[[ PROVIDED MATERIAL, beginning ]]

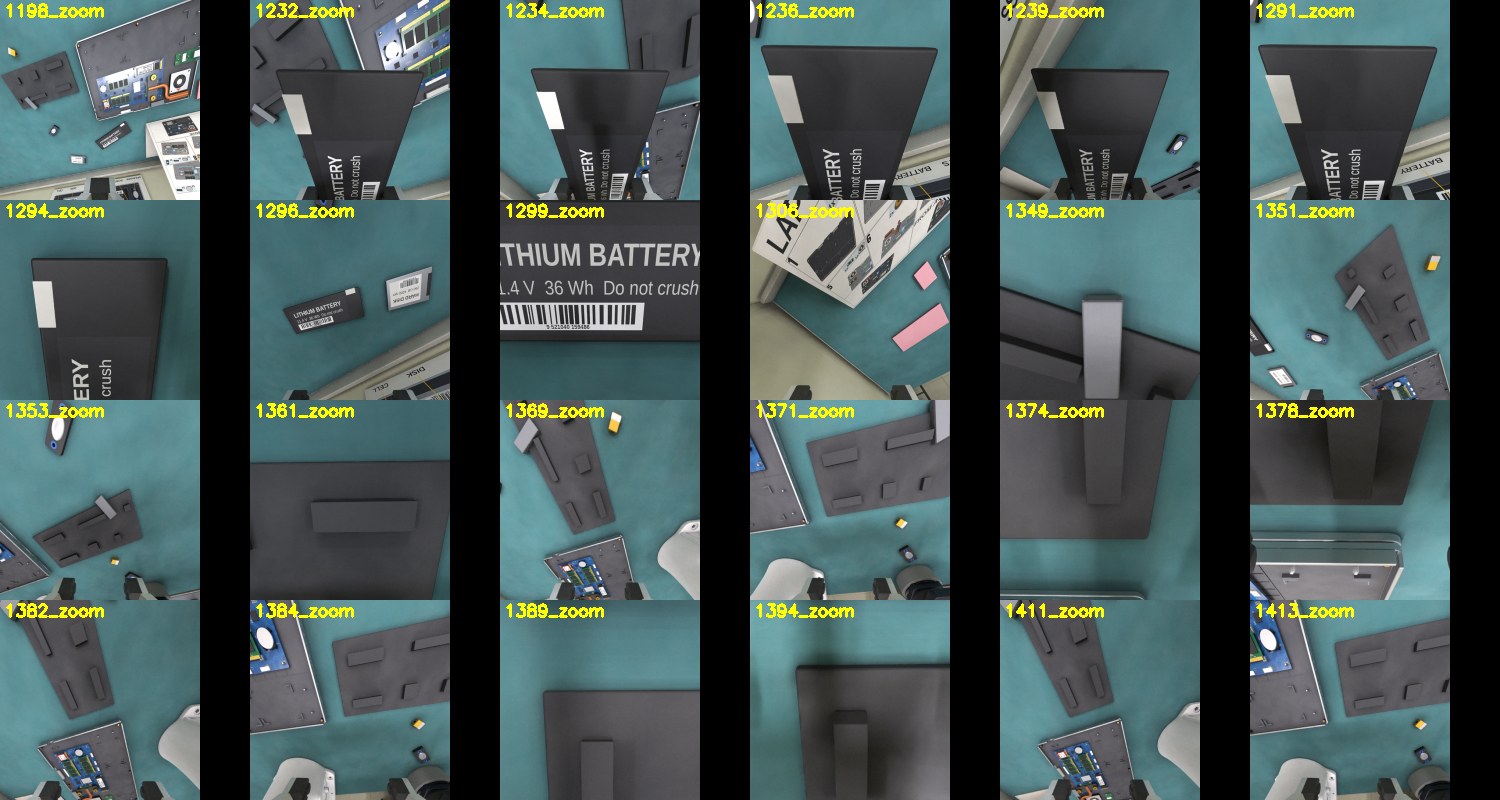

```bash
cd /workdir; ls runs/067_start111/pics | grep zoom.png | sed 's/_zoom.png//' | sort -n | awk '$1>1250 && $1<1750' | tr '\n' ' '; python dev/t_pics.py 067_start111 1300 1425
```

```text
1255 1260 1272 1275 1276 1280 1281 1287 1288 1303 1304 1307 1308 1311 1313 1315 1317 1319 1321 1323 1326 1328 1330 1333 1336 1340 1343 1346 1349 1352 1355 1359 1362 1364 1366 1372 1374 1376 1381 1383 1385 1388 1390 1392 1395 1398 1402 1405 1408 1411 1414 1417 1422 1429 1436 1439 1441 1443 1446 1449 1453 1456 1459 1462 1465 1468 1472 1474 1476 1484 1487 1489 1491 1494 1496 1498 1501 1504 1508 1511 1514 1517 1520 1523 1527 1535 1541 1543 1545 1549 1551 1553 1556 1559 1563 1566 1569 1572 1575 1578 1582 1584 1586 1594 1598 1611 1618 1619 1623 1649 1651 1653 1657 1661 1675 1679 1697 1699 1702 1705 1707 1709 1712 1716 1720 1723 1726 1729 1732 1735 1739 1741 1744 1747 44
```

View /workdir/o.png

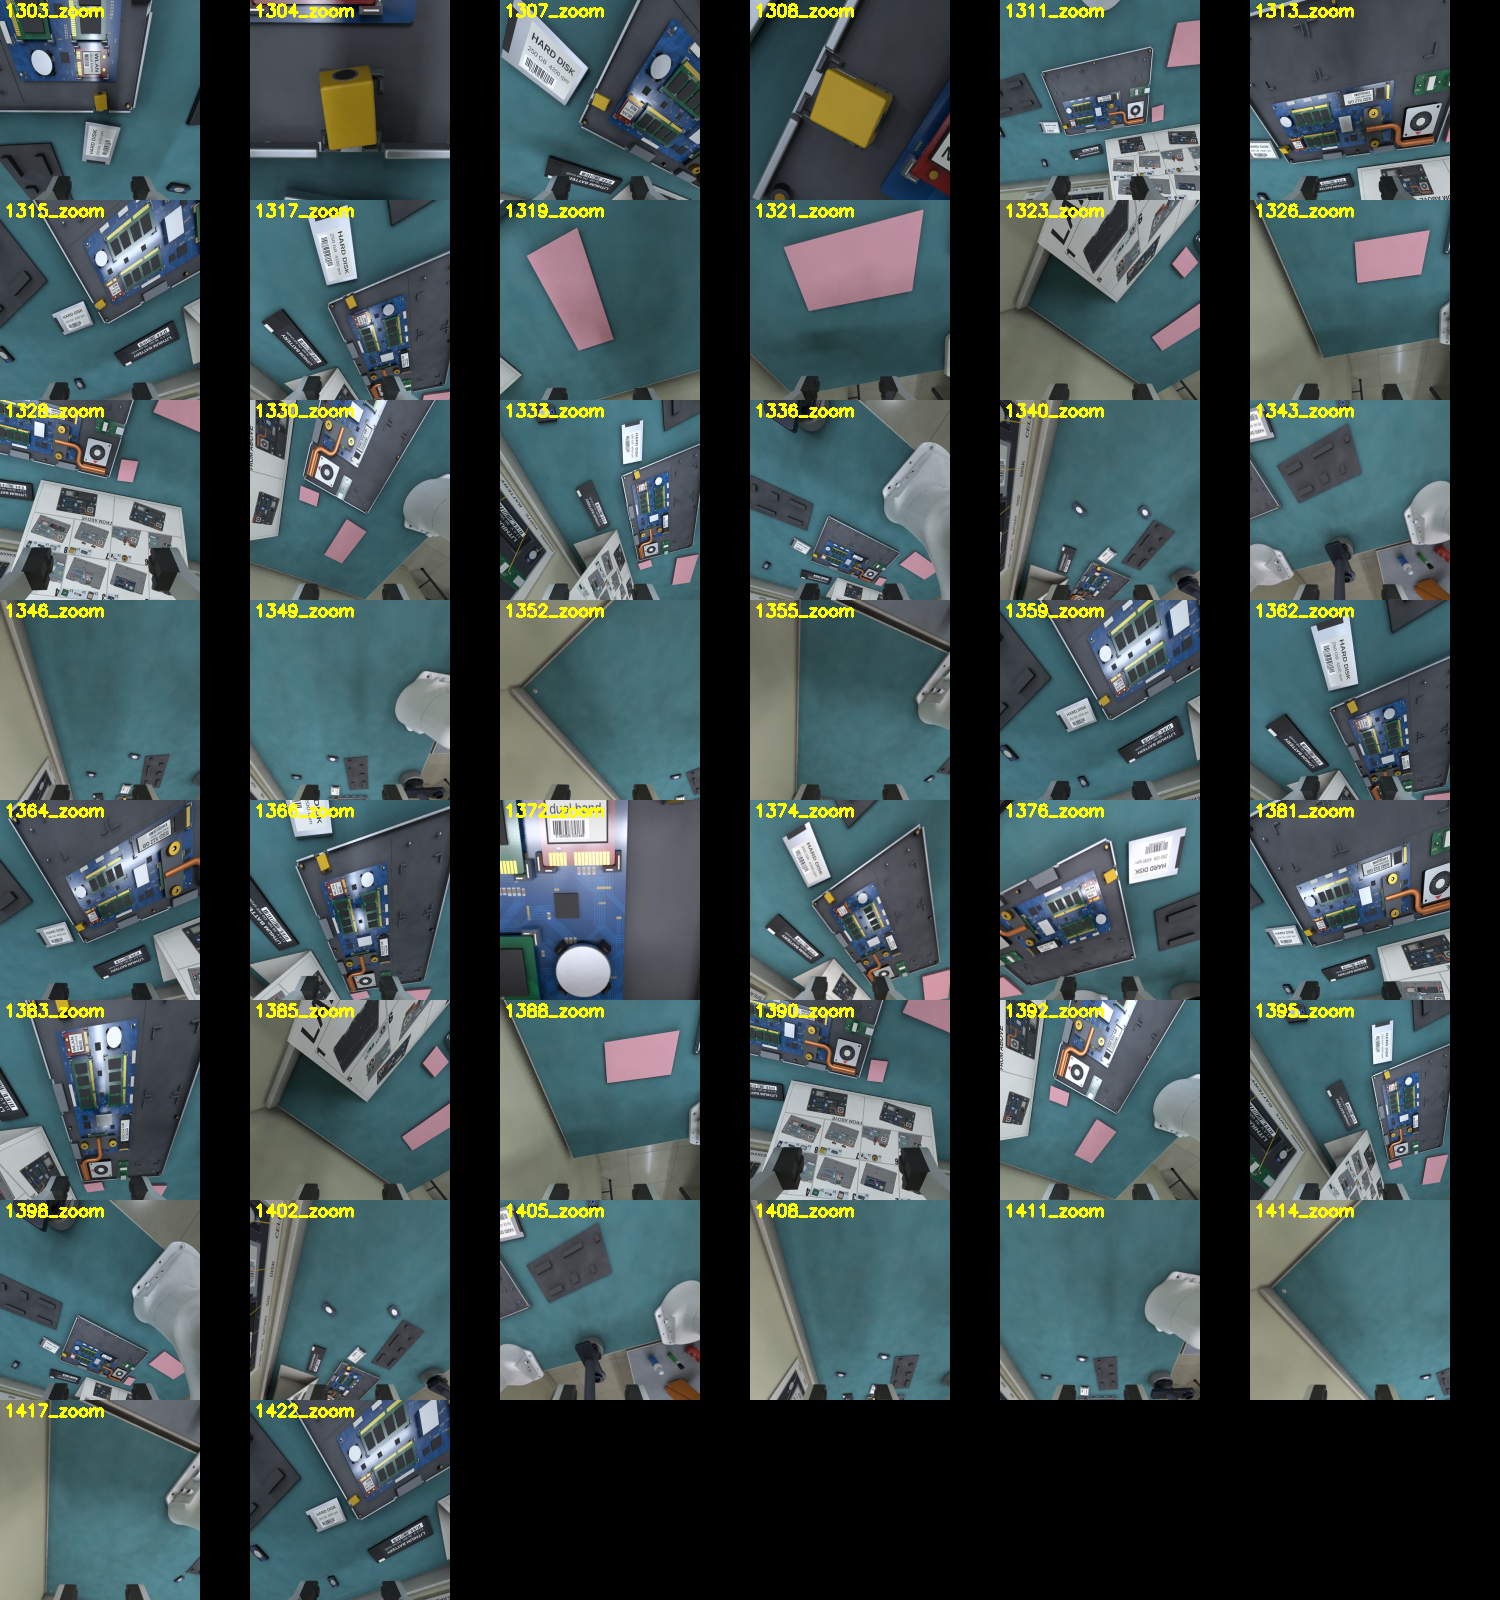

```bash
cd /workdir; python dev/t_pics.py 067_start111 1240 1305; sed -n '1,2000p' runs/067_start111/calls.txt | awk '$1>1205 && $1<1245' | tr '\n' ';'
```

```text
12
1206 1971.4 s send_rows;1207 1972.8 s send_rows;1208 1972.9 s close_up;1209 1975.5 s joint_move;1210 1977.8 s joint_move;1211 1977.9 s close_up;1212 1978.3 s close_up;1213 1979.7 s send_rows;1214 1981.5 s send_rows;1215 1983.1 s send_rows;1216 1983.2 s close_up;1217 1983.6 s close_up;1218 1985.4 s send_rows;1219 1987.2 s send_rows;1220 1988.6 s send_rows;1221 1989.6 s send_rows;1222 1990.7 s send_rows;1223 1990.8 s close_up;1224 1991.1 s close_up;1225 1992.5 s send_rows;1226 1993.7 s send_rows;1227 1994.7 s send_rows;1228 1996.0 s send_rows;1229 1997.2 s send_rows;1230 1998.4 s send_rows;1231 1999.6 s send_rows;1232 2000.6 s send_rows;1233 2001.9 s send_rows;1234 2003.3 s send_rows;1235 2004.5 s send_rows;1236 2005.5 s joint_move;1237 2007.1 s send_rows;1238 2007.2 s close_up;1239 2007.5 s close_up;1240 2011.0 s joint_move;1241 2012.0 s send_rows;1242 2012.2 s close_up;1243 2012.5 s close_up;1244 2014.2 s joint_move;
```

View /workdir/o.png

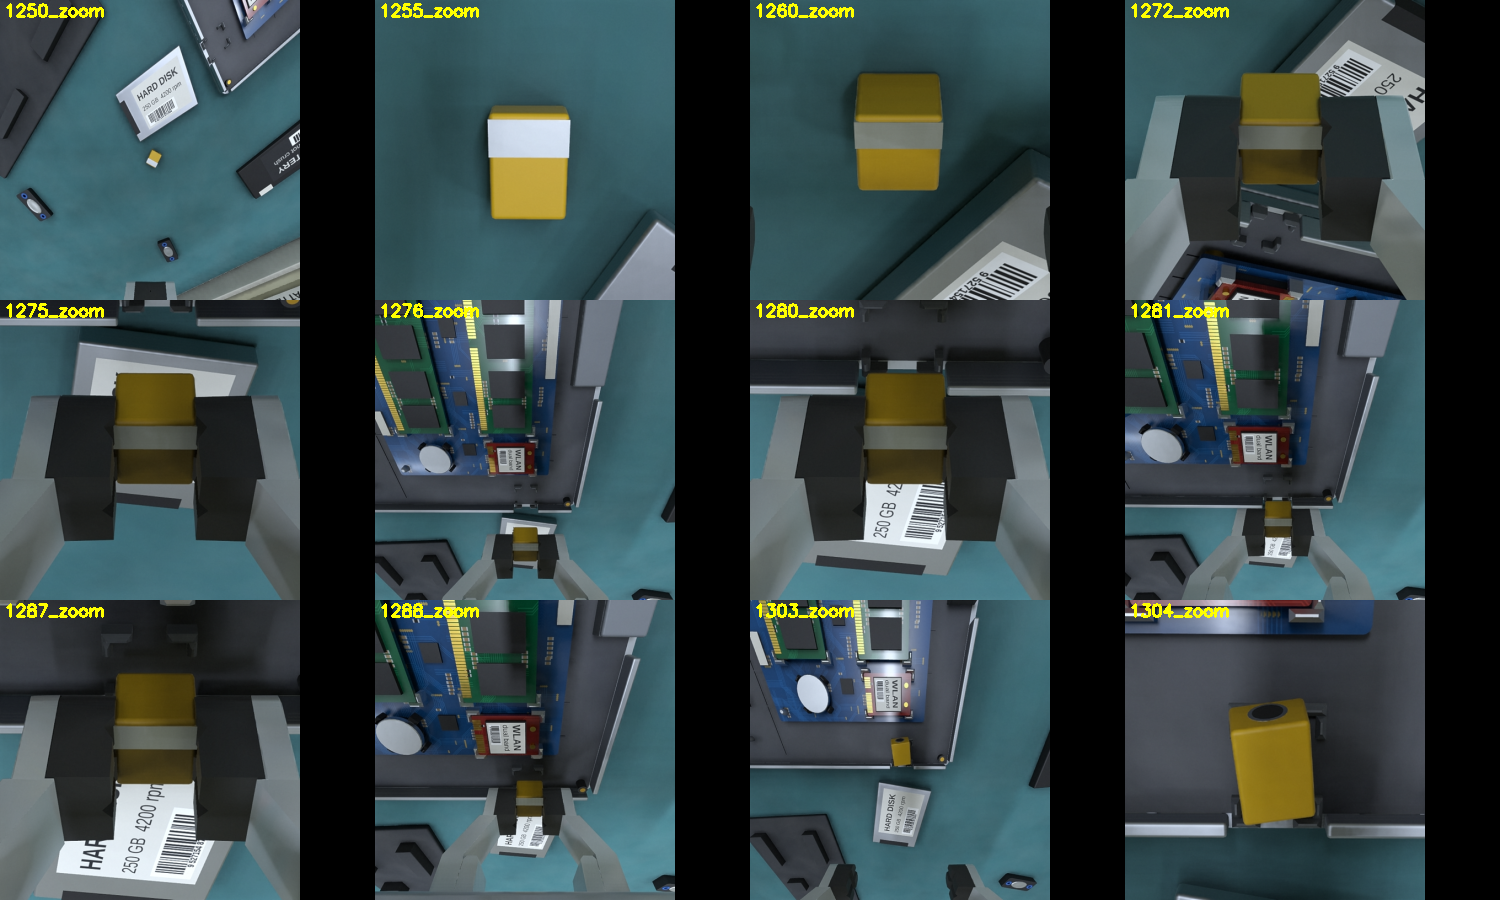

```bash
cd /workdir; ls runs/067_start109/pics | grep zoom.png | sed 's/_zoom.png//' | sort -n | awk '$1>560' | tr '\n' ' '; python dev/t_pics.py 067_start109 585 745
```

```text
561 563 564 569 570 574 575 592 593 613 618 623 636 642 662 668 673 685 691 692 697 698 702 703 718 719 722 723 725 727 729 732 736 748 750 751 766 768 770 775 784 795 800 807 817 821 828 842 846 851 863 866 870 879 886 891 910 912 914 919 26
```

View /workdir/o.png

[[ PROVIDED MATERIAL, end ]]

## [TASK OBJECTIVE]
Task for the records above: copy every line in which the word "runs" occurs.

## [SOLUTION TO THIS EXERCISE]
cd /workdir; ls runs/067_start111/pics | grep zoom.png | sed 's/_zoom.png//' | sort -n | awk '$1>1250 && $1<1750' | tr '\n' ' '; python dev/t_pics.py 067_start111 1300 1425
cd /workdir; python dev/t_pics.py 067_start111 1240 1305; sed -n '1,2000p' runs/067_start111/calls.txt | awk '$1>1205 && $1<1245' | tr '\n' ';'
cd /workdir; ls runs/067_start109/pics | grep zoom.png | sed 's/_zoom.png//' | sort -n | awk '$1>560' | tr '\n' ' '; python dev/t_pics.py 067_start109 585 745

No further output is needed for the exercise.